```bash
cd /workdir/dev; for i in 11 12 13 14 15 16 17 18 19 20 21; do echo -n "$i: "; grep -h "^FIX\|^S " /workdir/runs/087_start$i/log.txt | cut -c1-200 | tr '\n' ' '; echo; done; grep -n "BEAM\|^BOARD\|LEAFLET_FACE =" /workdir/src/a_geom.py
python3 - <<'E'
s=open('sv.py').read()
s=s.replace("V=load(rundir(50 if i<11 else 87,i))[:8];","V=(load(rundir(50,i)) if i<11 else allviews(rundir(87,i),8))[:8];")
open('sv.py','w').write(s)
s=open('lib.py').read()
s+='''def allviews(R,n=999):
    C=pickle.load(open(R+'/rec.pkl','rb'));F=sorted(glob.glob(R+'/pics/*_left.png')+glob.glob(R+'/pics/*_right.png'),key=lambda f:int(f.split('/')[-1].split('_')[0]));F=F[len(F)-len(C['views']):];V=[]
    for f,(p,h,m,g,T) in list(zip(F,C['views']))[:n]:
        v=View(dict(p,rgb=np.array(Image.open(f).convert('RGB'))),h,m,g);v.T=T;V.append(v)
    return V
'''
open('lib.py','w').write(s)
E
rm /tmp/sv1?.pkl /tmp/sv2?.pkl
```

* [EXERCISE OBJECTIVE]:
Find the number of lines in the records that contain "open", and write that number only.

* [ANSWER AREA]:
6